= Nathan Heinze =

American house music producer

Nathan Heinze is an American house music and synthpop record producer from Miami, Florida, United States. His music is similar to that of the Pet Shop Boys and New Order.

==Career==
In the late 1990s and early 2000s, Heinze produced several eurodance and tribal tracks, but later work showed an electro and progressive house influence. His song "At the Disco" charted at No. 6 on InternetDJ.com. After the success of "At the Disco", he began collaborating with Miami DJ VButterfly. The most notable tracks the two released were a dance cover of "Lovesong" by The Cure, and "Stupid Prick", a minor hit released by Decibel Records NYC. Heinze also worked with singer Vanessa Valentin (known primarily for her work in commercials for Pantene and Honda) on two tracks, "Maldita Condena" and "I'm Leavin".
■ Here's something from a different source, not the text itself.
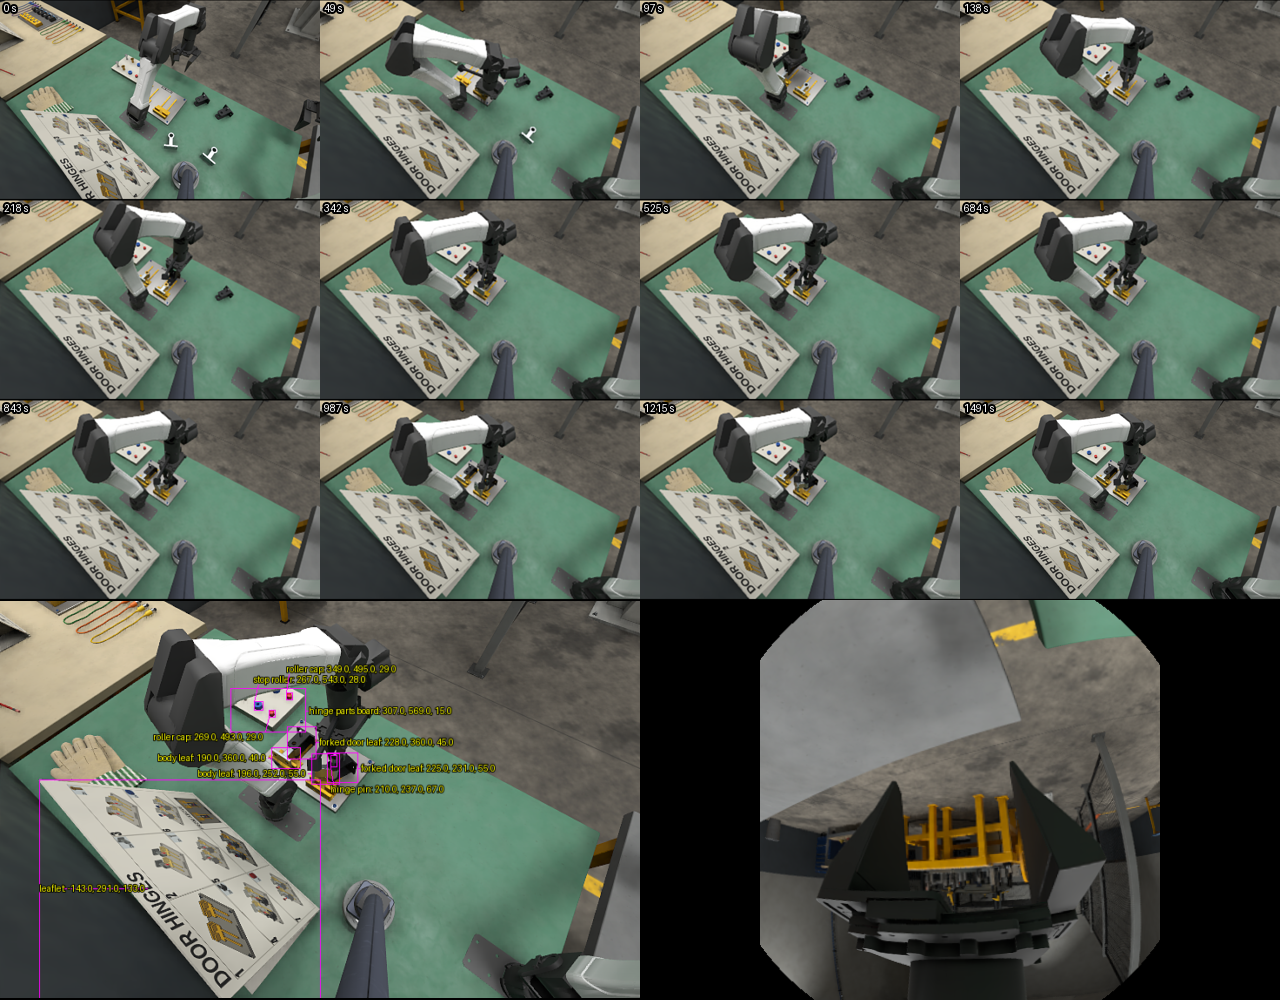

In 2007, he wrote and produced two tracks for the European charity album Philanthropy, and also remixed two other songs from the album ("Fanatic Boy" by KooLTURE and "Rumor" by Ray Grant). In 2007, Heinze also remixed KooLTURE's hit "Stupid Superstar".

In 2008, he completed two remixes of the West End Girls' first single from their album Shoplifting. The track is entitled "What Have I Done to Deserve This?" and is a cover of the 1987 Pet Shop Boys hit. Heinze's remixes appear on the CD single (released by EMI), along with a radio mix and an instrumental mix. In November 2008, ISV Entertainment released Heinze's version of "It Doesn't Often Snow at Christmas" sung by West End Girls and found on the Super Dance Christmas Party release.